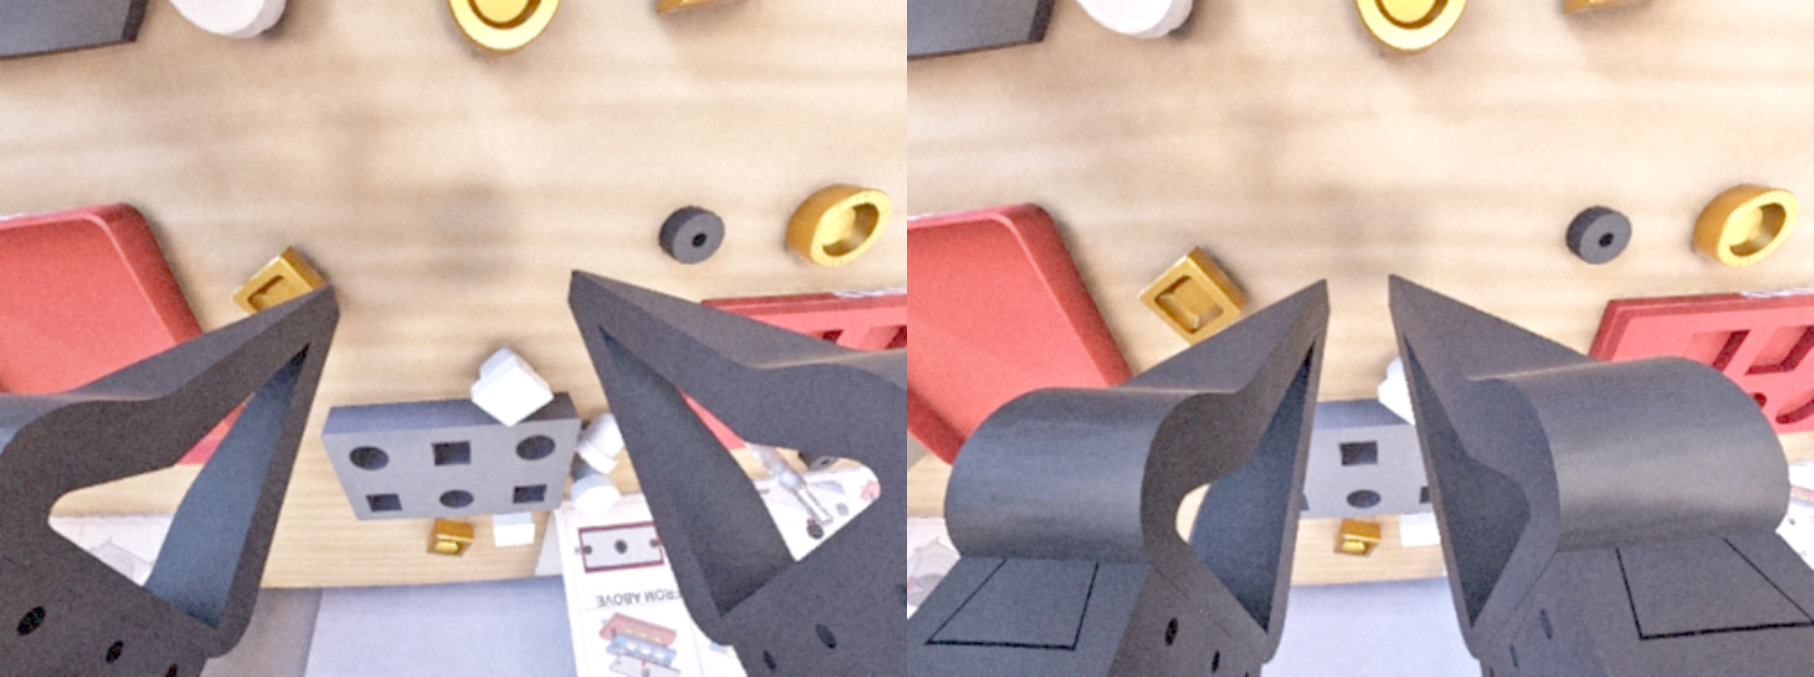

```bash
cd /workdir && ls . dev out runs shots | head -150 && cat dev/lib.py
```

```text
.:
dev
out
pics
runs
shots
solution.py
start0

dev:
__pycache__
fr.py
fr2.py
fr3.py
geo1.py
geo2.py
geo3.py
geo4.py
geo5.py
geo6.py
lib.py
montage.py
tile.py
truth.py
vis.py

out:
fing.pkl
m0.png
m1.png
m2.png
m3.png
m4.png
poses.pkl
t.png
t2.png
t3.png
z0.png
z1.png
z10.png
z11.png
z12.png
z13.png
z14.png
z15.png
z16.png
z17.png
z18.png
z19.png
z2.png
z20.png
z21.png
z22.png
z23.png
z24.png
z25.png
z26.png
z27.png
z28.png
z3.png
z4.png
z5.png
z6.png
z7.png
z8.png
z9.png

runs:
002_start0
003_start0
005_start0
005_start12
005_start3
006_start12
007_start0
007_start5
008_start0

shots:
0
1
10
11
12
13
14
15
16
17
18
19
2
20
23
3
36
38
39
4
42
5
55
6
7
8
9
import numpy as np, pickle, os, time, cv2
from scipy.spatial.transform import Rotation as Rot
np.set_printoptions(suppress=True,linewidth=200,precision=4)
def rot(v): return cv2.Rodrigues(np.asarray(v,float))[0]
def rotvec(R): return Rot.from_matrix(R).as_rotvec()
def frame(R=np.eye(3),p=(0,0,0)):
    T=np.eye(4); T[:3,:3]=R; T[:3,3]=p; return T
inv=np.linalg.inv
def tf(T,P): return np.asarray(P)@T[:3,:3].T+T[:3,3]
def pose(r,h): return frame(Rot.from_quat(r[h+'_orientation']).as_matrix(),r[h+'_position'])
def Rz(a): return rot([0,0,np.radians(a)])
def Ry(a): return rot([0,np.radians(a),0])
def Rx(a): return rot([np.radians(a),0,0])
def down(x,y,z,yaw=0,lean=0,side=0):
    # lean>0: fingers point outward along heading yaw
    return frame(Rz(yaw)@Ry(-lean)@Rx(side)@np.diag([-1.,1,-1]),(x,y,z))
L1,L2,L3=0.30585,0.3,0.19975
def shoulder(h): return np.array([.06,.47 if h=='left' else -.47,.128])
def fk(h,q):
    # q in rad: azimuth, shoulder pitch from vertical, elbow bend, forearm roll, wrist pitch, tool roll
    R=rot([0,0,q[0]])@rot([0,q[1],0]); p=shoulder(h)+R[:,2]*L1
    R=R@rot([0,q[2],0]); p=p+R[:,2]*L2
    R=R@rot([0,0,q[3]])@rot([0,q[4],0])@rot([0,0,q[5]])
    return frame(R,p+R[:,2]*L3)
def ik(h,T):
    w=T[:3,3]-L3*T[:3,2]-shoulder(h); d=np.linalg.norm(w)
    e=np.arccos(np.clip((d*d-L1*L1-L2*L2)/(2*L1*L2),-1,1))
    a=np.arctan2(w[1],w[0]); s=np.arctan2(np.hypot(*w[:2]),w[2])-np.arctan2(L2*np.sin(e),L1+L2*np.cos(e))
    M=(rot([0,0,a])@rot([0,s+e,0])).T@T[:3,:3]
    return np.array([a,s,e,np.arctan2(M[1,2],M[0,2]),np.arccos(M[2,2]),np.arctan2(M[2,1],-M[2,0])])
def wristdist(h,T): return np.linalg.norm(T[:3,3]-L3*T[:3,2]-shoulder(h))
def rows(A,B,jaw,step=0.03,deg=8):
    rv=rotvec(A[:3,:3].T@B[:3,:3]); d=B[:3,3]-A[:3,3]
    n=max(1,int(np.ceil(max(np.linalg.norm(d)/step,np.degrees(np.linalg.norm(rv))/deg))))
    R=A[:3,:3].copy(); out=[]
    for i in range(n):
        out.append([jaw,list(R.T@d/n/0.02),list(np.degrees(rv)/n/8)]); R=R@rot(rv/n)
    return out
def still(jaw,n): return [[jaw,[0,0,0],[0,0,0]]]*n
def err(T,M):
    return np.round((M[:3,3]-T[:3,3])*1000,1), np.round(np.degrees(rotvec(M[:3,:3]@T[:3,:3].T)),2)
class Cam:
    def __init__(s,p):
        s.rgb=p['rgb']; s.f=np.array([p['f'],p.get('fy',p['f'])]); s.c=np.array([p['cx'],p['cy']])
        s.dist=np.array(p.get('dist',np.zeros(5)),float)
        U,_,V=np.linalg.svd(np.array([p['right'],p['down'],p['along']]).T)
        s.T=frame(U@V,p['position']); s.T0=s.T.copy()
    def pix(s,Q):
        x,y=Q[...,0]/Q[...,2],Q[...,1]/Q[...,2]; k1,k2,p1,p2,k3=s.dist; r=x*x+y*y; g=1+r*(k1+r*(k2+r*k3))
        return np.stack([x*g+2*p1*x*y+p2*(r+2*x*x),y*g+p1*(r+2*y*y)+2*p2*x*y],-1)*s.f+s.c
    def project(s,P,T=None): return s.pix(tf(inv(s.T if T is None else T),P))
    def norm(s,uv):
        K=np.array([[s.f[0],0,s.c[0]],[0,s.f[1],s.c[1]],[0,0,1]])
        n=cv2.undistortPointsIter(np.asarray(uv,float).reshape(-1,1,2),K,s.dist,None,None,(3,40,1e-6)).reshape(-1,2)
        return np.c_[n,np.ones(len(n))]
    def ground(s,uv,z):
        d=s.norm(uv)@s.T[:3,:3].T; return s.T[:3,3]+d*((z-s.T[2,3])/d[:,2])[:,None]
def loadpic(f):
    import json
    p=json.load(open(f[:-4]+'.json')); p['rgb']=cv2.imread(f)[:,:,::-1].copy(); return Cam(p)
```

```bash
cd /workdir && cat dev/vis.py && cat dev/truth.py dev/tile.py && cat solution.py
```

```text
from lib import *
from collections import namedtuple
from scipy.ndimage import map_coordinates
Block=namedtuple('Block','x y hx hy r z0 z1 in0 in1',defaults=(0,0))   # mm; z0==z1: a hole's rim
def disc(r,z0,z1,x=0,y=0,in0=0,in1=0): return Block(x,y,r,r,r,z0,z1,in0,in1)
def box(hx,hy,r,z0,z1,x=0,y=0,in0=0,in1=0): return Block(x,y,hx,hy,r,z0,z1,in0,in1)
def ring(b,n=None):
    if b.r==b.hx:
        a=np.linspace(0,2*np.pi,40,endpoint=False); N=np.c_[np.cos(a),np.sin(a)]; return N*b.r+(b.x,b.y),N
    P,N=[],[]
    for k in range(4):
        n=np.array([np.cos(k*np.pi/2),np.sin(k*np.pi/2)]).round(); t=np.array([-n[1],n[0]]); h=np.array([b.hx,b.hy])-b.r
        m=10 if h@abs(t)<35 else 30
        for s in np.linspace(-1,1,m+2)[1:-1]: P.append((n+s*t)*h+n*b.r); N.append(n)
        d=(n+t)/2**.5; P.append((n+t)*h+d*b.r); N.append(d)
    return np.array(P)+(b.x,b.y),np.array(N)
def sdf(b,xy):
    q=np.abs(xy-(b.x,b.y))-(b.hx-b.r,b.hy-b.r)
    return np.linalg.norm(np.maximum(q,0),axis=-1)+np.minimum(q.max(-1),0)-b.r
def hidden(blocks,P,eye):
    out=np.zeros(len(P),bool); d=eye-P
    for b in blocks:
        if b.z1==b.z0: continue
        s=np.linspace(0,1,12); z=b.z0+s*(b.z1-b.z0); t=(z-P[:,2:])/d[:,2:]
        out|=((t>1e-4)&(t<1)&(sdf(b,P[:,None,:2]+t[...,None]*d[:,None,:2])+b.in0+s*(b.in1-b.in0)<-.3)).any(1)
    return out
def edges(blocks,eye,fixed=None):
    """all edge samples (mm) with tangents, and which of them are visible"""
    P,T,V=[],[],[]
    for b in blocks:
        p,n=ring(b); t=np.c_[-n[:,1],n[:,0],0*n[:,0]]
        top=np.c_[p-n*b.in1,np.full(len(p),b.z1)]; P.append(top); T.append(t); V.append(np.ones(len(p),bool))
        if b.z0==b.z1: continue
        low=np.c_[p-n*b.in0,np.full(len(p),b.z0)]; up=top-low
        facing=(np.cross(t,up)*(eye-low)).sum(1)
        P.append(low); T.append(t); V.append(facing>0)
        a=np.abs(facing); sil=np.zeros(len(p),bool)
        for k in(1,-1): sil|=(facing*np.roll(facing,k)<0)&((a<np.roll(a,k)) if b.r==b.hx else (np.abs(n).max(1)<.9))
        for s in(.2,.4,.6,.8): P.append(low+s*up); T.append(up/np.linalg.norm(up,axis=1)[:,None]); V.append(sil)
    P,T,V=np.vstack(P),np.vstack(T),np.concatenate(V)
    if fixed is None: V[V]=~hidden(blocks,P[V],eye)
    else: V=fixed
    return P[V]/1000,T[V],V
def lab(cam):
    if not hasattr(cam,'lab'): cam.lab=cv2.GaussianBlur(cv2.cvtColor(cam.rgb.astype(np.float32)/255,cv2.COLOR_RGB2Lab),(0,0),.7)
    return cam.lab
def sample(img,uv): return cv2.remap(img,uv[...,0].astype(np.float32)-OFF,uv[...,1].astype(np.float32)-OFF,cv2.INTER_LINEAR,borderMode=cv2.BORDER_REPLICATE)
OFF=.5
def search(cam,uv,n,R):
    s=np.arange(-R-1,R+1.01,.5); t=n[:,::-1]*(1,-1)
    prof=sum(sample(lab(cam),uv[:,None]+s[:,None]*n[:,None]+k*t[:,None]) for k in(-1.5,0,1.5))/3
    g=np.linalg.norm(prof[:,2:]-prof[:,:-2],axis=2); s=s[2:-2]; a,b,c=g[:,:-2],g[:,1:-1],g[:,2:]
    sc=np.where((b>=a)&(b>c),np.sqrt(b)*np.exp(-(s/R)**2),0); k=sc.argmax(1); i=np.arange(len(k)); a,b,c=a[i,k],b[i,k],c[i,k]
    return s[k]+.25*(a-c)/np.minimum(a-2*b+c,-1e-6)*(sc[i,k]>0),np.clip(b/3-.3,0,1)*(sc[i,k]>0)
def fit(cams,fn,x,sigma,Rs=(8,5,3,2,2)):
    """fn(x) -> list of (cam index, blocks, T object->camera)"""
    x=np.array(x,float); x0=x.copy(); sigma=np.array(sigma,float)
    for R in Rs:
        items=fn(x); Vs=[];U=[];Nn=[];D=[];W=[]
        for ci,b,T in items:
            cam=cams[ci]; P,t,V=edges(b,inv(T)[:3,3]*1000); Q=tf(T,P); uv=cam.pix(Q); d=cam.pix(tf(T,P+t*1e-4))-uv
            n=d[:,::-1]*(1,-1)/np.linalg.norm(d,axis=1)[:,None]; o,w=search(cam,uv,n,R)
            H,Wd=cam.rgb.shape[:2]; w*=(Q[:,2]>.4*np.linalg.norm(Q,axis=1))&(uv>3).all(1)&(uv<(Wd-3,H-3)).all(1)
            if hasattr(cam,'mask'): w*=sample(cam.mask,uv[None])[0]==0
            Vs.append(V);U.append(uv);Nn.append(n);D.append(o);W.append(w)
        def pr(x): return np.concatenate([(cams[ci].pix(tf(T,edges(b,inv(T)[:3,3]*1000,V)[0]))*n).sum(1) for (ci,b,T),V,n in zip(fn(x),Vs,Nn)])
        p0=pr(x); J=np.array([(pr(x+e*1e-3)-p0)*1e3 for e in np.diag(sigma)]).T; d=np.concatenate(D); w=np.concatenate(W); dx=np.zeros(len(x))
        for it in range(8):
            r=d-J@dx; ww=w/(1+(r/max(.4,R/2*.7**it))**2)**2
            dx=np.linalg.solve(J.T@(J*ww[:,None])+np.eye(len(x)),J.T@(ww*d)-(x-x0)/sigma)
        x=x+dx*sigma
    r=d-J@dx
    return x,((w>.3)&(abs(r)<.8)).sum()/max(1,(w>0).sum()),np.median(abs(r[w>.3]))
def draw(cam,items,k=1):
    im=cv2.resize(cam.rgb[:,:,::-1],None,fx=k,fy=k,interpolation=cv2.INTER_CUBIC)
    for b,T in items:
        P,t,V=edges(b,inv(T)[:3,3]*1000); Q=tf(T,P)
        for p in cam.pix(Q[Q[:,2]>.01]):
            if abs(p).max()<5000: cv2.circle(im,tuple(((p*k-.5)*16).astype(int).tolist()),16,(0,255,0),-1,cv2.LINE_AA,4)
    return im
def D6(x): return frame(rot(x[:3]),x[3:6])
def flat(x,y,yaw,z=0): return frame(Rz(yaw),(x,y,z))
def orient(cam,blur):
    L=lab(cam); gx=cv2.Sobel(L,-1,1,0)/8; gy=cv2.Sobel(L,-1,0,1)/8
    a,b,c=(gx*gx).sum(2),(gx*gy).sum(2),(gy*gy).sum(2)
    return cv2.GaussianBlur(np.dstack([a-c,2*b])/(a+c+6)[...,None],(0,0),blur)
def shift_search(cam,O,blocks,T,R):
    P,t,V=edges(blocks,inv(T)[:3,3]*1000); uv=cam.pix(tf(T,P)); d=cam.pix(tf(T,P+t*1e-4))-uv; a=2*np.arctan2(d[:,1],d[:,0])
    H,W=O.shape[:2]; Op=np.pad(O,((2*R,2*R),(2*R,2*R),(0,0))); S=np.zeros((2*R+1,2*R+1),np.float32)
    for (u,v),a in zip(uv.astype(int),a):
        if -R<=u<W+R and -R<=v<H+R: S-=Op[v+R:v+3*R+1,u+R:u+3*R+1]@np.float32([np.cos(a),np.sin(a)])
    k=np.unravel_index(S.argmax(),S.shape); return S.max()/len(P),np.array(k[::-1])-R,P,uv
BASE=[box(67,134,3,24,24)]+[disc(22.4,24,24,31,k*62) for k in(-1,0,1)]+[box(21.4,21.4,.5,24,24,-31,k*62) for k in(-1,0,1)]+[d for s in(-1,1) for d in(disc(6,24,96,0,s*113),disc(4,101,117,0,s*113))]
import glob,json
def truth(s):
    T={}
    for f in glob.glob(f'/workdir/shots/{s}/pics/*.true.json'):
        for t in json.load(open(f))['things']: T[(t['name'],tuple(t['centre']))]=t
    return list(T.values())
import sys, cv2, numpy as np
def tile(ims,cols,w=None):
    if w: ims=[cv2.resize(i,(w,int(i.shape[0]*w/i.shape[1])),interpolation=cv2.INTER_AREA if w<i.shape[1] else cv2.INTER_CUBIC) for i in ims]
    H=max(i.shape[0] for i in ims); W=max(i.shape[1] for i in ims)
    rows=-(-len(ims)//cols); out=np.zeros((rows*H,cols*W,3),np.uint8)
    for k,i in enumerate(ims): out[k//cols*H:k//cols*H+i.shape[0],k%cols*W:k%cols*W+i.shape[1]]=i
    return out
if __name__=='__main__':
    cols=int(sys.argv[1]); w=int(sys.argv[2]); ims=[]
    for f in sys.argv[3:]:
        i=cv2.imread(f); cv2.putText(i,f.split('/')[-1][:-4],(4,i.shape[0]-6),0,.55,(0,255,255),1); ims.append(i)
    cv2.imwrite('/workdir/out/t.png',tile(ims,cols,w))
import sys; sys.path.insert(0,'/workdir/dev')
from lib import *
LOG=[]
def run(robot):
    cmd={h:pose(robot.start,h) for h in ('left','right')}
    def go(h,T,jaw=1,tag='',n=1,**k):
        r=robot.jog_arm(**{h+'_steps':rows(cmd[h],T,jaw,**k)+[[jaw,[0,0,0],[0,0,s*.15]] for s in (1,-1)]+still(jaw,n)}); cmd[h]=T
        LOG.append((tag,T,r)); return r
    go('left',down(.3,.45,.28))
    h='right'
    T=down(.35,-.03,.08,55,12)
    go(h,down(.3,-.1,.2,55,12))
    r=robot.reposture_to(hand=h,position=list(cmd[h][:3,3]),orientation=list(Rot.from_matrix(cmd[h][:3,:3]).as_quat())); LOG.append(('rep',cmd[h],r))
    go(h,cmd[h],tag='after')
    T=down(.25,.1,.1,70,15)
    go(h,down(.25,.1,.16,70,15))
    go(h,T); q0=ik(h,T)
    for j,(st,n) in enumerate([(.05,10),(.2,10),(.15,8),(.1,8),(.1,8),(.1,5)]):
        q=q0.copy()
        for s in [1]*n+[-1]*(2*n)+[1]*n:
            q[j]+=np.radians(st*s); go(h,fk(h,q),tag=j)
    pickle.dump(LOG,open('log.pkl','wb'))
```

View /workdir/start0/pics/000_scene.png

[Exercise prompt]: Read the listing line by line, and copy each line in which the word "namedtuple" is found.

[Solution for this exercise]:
from collections import namedtuple
Block=namedtuple('Block','x y hx hy r z0 z1 in0 in1',defaults=(0,0))   # mm; z0==z1: a hole's rim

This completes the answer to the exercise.